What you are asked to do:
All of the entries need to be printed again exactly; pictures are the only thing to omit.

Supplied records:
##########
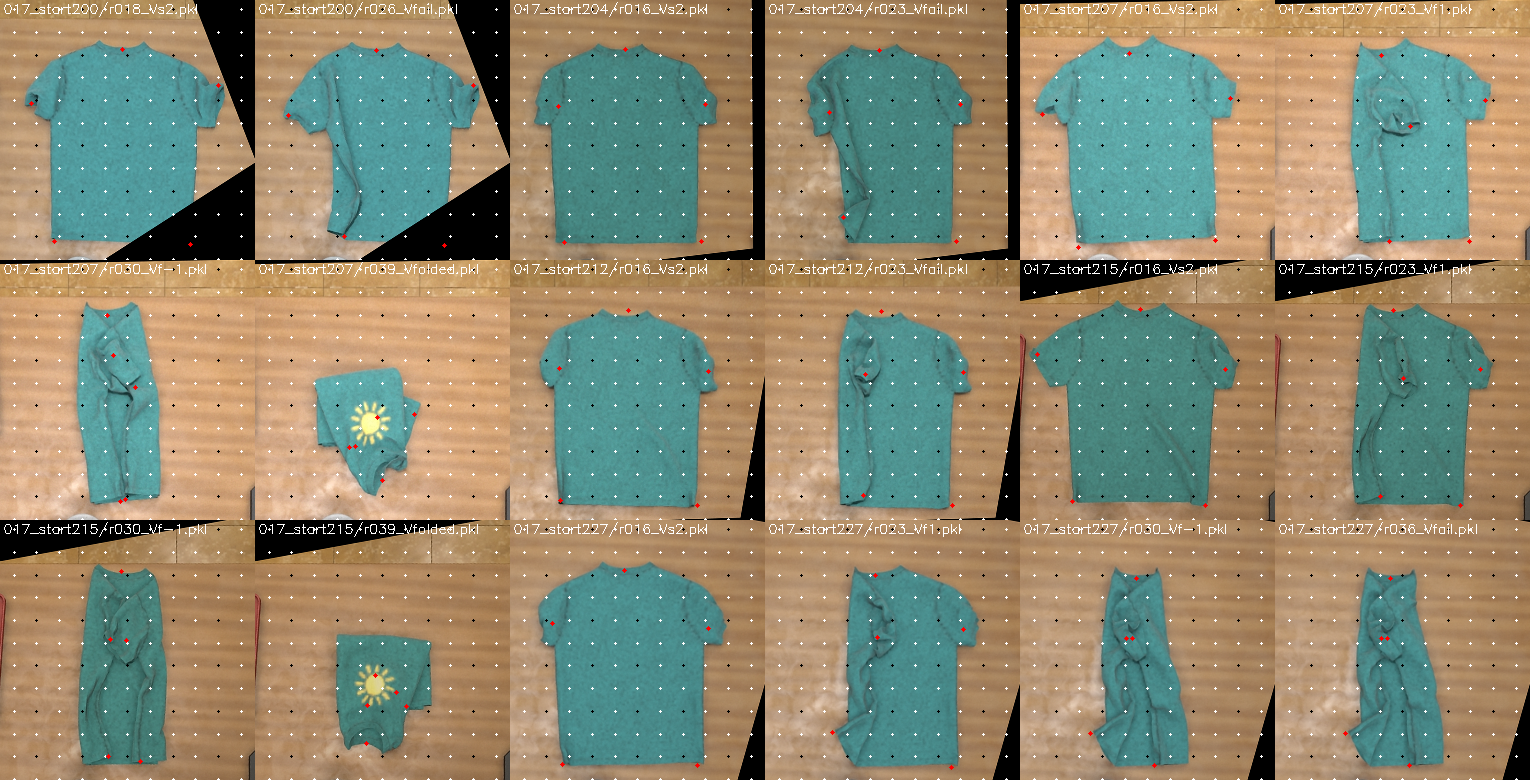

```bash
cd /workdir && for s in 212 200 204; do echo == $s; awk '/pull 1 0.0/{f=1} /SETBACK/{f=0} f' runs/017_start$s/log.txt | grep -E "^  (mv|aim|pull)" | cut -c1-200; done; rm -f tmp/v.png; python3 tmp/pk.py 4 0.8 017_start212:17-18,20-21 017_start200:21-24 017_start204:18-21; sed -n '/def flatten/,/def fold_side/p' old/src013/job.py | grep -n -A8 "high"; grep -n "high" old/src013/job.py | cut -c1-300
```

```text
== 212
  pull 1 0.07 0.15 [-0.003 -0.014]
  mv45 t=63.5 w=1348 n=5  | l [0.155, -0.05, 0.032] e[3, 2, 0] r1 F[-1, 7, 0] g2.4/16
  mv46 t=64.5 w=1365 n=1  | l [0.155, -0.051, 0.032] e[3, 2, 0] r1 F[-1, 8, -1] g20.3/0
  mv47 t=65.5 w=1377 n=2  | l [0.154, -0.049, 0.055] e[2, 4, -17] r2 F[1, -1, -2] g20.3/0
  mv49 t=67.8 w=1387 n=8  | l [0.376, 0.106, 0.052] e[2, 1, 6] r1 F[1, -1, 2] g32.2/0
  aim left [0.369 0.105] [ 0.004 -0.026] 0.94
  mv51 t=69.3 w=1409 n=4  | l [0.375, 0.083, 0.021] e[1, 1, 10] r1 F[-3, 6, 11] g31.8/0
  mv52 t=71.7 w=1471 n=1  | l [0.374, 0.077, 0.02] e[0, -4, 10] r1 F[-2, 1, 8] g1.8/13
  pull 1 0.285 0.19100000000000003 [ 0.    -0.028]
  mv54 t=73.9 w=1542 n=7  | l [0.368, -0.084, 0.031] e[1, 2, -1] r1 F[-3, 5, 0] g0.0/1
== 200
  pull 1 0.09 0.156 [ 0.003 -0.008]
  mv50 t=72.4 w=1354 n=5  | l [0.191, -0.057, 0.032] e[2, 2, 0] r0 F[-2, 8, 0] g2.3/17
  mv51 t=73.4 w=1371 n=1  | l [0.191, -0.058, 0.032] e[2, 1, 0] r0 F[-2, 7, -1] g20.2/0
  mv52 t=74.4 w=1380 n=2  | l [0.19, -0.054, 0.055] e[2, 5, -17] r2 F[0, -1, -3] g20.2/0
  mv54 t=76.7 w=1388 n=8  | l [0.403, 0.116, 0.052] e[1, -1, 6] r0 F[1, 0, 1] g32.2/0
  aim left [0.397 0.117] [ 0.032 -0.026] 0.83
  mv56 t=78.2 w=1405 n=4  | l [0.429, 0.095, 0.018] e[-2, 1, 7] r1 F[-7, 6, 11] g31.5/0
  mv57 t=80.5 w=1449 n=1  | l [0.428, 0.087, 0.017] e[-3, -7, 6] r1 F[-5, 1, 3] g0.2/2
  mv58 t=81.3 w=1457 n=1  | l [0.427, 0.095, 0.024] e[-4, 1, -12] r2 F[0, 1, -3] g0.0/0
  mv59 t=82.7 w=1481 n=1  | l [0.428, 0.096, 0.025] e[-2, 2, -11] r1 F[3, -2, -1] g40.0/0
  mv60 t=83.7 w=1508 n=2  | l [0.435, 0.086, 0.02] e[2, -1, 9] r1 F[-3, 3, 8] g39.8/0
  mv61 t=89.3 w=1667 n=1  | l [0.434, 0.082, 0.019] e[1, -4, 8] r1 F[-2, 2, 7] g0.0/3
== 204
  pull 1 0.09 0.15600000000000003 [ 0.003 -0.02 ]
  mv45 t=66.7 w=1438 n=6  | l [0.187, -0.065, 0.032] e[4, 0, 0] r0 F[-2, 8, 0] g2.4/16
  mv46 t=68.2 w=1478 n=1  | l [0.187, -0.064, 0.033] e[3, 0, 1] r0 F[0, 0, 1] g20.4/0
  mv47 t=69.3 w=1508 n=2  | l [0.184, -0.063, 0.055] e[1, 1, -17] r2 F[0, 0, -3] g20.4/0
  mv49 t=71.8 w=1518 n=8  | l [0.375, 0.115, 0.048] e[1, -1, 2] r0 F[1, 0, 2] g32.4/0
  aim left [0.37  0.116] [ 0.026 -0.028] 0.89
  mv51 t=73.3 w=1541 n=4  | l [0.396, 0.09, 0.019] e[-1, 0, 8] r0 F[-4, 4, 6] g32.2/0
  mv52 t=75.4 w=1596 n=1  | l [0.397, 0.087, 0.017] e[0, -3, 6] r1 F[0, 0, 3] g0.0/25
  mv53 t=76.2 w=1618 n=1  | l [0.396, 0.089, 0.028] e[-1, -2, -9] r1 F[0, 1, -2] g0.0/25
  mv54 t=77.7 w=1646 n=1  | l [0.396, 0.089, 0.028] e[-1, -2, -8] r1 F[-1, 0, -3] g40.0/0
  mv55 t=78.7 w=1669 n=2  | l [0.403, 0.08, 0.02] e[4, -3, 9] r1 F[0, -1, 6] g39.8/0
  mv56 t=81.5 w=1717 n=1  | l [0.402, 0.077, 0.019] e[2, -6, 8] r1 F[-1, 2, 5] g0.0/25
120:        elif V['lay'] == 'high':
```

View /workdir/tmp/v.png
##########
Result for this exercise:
```bash
cd /workdir && for s in 212 200 204; do echo == $s; awk '/pull 1 0.0/{f=1} /SETBACK/{f=0} f' runs/017_start$s/log.txt | grep -E "^  (mv|aim|pull)" | cut -c1-200; done; rm -f tmp/v.png; python3 tmp/pk.py 4 0.8 017_start212:17-18,20-21 017_start200:21-24 017_start204:18-21; sed -n '/def flatten/,/def fold_side/p' old/src013/job.py | grep -n -A8 "high"; grep -n "high" old/src013/job.py | cut -c1-300
```

```text
== 212
  pull 1 0.07 0.15 [-0.003 -0.014]
  mv45 t=63.5 w=1348 n=5  | l [0.155, -0.05, 0.032] e[3, 2, 0] r1 F[-1, 7, 0] g2.4/16
  mv46 t=64.5 w=1365 n=1  | l [0.155, -0.051, 0.032] e[3, 2, 0] r1 F[-1, 8, -1] g20.3/0
  mv47 t=65.5 w=1377 n=2  | l [0.154, -0.049, 0.055] e[2, 4, -17] r2 F[1, -1, -2] g20.3/0
  mv49 t=67.8 w=1387 n=8  | l [0.376, 0.106, 0.052] e[2, 1, 6] r1 F[1, -1, 2] g32.2/0
  aim left [0.369 0.105] [ 0.004 -0.026] 0.94
  mv51 t=69.3 w=1409 n=4  | l [0.375, 0.083, 0.021] e[1, 1, 10] r1 F[-3, 6, 11] g31.8/0
  mv52 t=71.7 w=1471 n=1  | l [0.374, 0.077, 0.02] e[0, -4, 10] r1 F[-2, 1, 8] g1.8/13
  pull 1 0.285 0.19100000000000003 [ 0.    -0.028]
  mv54 t=73.9 w=1542 n=7  | l [0.368, -0.084, 0.031] e[1, 2, -1] r1 F[-3, 5, 0] g0.0/1
== 200
  pull 1 0.09 0.156 [ 0.003 -0.008]
  mv50 t=72.4 w=1354 n=5  | l [0.191, -0.057, 0.032] e[2, 2, 0] r0 F[-2, 8, 0] g2.3/17
  mv51 t=73.4 w=1371 n=1  | l [0.191, -0.058, 0.032] e[2, 1, 0] r0 F[-2, 7, -1] g20.2/0
  mv52 t=74.4 w=1380 n=2  | l [0.19, -0.054, 0.055] e[2, 5, -17] r2 F[0, -1, -3] g20.2/0
  mv54 t=76.7 w=1388 n=8  | l [0.403, 0.116, 0.052] e[1, -1, 6] r0 F[1, 0, 1] g32.2/0
  aim left [0.397 0.117] [ 0.032 -0.026] 0.83
  mv56 t=78.2 w=1405 n=4  | l [0.429, 0.095, 0.018] e[-2, 1, 7] r1 F[-7, 6, 11] g31.5/0
  mv57 t=80.5 w=1449 n=1  | l [0.428, 0.087, 0.017] e[-3, -7, 6] r1 F[-5, 1, 3] g0.2/2
  mv58 t=81.3 w=1457 n=1  | l [0.427, 0.095, 0.024] e[-4, 1, -12] r2 F[0, 1, -3] g0.0/0
  mv59 t=82.7 w=1481 n=1  | l [0.428, 0.096, 0.025] e[-2, 2, -11] r1 F[3, -2, -1] g40.0/0
  mv60 t=83.7 w=1508 n=2  | l [0.435, 0.086, 0.02] e[2, -1, 9] r1 F[-3, 3, 8] g39.8/0
  mv61 t=89.3 w=1667 n=1  | l [0.434, 0.082, 0.019] e[1, -4, 8] r1 F[-2, 2, 7] g0.0/3
== 204
  pull 1 0.09 0.15600000000000003 [ 0.003 -0.02 ]
  mv45 t=66.7 w=1438 n=6  | l [0.187, -0.065, 0.032] e[4, 0, 0] r0 F[-2, 8, 0] g2.4/16
  mv46 t=68.2 w=1478 n=1  | l [0.187, -0.064, 0.033] e[3, 0, 1] r0 F[0, 0, 1] g20.4/0
  mv47 t=69.3 w=1508 n=2  | l [0.184, -0.063, 0.055] e[1, 1, -17] r2 F[0, 0, -3] g20.4/0
  mv49 t=71.8 w=1518 n=8  | l [0.375, 0.115, 0.048] e[1, -1, 2] r0 F[1, 0, 2] g32.4/0
  aim left [0.37  0.116] [ 0.026 -0.028] 0.89
  mv51 t=73.3 w=1541 n=4  | l [0.396, 0.09, 0.019] e[-1, 0, 8] r0 F[-4, 4, 6] g32.2/0
  mv52 t=75.4 w=1596 n=1  | l [0.397, 0.087, 0.017] e[0, -3, 6] r1 F[0, 0, 3] g0.0/25
  mv53 t=76.2 w=1618 n=1  | l [0.396, 0.089, 0.028] e[-1, -2, -9] r1 F[0, 1, -2] g0.0/25
  mv54 t=77.7 w=1646 n=1  | l [0.396, 0.089, 0.028] e[-1, -2, -8] r1 F[-1, 0, -3] g40.0/0
  mv55 t=78.7 w=1669 n=2  | l [0.403, 0.08, 0.02] e[4, -3, 9] r1 F[0, -1, 6] g39.8/0
  mv56 t=81.5 w=1717 n=1  | l [0.402, 0.077, 0.019] e[2, -6, 8] r1 F[-1, 2, 5] g0.0/25
120:        elif V['lay'] == 'high':
```

View /workdir/tmp/v.png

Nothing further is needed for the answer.